In the very few children’s films that contain a Femme Fatale role, they tend to be a major character within the story. Characters such as Lola (Shark Tale, 2004; see Figure 15), are introduced, in the first instance, with a slow motion, promiscuous walk to the song “Gold Digger” by Bobby Wilson, which fittingly foreshadows her role within the plot (AllMusic, 2017). Already displaying signs of Femme Fatale characteristics, Lola quickly starts to reveal her mean-spirited nature, and isn’t afraid to express it as she states “Look, deep down, I’m really superficial” (Shark Tale, 2004). We are introduced to this character immediately after the protagonist, Oscar, places a large bet on a race horse, “Lucky Day”. Assuming his wealth, Lola quickly makes herself known to him, seducing him with her body language and slow, seductive voice, similar to Catwoman and Poison Ivy. Whilst Lola’s appearance has many differences compare to the other females within the film, such as Angie (see Figure 16), especially recognising their hair/fins and head shape which enhances Lola’s femininity in comparison, there is a much more distinguishable contrast between their personalities. Angie, who we meet before Lola, is quick to show us her goofy personality which is able to completely juxtapose Lola’s much calmer and more subdued attitude, which further represents the Femme Fatale woman. Again, this characterisation may influence young girls into believing that seduction and flirtatiousness are not good characteristic to possess in today’s modern society, which may cause women to supress natural sexual feelings. Whilst some may agree that, much like the other points in this chapter, Lola’s character gives a negative representation of women in society, you could argue that her Femme Fatal design could, in fact, have a positive outcome on young girl’s primary socialisation as it can teach them about self-worth and self-respect. Simply because the idea of Lola and her idealisms are presented in such a negative way through the narrative, it can suggest that the idea of a woman chasing after a man for his wealth is a foolish thing for woman to strive for. This is especially apparent through the resolution of the plot when Oscar chooses Angie, over Lola’s seductive charm. Nethertheless, characters such as Catwoman who have sexualised Femme Fatale traits, also portray the qualities of indolence self-reliance, which may be perceived as negative attributes purely because they are villains.

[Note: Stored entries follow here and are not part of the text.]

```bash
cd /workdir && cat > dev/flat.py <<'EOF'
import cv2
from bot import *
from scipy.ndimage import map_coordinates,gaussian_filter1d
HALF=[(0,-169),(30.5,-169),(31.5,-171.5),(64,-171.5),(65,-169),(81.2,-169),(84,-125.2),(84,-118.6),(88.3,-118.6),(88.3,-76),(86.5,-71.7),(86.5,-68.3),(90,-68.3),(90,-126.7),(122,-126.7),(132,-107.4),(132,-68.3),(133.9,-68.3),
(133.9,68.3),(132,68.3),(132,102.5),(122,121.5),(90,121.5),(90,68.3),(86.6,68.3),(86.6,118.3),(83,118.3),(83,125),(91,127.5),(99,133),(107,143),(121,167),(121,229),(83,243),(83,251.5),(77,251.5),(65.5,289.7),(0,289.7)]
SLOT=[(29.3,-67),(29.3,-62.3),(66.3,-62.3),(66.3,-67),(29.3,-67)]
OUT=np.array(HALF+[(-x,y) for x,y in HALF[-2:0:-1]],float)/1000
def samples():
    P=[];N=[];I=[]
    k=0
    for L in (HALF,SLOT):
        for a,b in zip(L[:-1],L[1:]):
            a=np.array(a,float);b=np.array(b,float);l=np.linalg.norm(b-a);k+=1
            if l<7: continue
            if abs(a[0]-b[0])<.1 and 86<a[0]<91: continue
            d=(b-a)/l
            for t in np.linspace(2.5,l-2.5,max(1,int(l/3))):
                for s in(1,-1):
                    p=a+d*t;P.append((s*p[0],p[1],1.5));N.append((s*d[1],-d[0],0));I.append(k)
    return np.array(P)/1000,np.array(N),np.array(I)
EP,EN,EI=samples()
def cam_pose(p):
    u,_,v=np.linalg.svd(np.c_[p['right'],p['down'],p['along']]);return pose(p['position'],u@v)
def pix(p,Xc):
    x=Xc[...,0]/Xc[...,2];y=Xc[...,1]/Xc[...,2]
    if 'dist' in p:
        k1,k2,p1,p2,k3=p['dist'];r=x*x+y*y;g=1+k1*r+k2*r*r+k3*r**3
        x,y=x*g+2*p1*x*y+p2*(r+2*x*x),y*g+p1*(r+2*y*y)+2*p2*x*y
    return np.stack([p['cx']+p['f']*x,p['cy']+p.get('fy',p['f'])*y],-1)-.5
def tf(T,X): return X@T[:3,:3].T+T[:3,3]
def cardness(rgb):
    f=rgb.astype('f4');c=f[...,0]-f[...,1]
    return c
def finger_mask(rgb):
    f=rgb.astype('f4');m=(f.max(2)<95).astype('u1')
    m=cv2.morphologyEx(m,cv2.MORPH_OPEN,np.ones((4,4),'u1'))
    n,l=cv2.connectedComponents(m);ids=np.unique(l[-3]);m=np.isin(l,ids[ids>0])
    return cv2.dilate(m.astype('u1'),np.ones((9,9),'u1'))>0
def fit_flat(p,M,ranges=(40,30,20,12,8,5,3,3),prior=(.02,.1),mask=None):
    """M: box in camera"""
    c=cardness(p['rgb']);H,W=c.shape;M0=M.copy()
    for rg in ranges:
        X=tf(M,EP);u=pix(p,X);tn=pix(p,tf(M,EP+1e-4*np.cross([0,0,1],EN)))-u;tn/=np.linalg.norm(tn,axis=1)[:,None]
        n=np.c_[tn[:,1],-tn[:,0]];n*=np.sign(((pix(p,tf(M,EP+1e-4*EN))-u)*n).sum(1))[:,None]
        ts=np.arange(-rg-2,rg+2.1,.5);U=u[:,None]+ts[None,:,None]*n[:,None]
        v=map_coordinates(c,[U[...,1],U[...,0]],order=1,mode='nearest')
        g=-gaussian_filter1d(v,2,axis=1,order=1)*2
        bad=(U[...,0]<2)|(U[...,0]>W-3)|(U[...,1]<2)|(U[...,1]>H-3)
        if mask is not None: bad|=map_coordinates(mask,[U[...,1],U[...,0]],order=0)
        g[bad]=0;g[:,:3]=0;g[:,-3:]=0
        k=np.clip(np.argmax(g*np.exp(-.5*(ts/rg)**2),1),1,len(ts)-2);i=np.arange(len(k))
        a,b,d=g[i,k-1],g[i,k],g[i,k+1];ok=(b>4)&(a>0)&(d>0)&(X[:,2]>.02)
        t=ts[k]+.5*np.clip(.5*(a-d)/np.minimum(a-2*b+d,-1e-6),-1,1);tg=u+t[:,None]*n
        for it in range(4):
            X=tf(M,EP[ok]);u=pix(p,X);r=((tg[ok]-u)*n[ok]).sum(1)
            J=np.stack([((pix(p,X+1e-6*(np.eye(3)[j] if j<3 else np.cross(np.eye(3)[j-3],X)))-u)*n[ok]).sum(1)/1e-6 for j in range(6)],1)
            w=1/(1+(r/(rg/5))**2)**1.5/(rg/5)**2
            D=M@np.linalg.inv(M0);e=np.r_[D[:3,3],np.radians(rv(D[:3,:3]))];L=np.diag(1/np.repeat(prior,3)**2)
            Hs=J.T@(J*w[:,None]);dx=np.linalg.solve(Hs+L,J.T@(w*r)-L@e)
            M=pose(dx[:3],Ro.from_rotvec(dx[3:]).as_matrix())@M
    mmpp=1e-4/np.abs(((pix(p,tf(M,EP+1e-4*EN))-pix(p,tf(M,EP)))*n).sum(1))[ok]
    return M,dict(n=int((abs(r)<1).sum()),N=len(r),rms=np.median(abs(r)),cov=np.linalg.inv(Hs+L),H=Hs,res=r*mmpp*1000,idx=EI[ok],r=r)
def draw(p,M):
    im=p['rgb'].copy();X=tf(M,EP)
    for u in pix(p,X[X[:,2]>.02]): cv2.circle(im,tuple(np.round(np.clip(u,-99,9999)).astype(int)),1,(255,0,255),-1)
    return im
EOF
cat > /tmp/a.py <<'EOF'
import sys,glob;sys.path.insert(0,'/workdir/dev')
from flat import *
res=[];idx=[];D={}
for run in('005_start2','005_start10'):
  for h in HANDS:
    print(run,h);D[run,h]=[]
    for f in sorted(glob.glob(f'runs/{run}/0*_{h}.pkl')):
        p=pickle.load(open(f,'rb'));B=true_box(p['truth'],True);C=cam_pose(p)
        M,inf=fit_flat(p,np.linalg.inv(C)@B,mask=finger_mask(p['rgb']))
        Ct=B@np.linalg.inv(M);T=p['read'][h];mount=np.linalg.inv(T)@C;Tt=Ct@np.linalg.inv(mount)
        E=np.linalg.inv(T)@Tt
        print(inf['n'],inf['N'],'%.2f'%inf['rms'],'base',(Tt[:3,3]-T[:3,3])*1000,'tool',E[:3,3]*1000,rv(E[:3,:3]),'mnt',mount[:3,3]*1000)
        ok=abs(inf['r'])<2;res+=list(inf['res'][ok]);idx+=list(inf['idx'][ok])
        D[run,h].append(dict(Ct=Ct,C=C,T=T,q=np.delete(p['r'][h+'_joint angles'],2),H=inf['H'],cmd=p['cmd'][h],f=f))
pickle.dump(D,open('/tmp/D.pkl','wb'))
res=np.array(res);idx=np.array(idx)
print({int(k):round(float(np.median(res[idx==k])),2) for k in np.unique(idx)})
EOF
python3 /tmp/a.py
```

Although Ursula (see Figure 9), would not be considered the average Femme Fatale in terms of her appearance, she shows countless reference to Femme Fatal qualities through her attitude. Whilst not being overly explicit or sexual, she is very aware of her appearance and her sexuality and despite being a larger woman, she uses this to her advantage during the narrative of the film. This is particularly highlighted within the plot when the protagonist, Ariel, first meets the Sea Witch. Here, Ariel agrees to give up her voice in exchange for human legs in hopes that her prince will fall in love with her. Ariel begins to ask, “But without my voice, how will I…?” to which Ursula interrupts “You have your looks, your pretty face, and don’t underestimate the importance of body language… they’re not all that impressed with conversation…” (The Little Mermaid, 1989). This quote, whilst having an element of humour suggested through it, is a clear magnification of the stereotype that men are not interested in a woman who is interesting or garrulous, but instead only interested in a “withdrawn” girl who looks pretty. Coming from the antagonist of this film, this quote, taken out of context, can be harmless, what is unfortunate is the fact that Ursula’s predictions about men is actualized throughout the plot of the film as Ariel and Eric fall in love based only on a beautiful face and fluttering eyelashes. This, in consequence, shows young girls that intelligence and communication are not what interests a man, and with that, society. The views on this issue are quite conflicting as it proposes that society wants women to be attractive with not much personality or ‘an object’, however the objectified, attractive, Femme Fatale women aren’t what society desires women to be like. It is suggested that society will only accept naturally beautiful woman, but do not consent to artificially attractive women who have sexualised personalities, which is how the Femme Fatale is often described. They are not accepted because this doesn’t represent a stereotypical motherly figure that would fit into a typical nuclear family .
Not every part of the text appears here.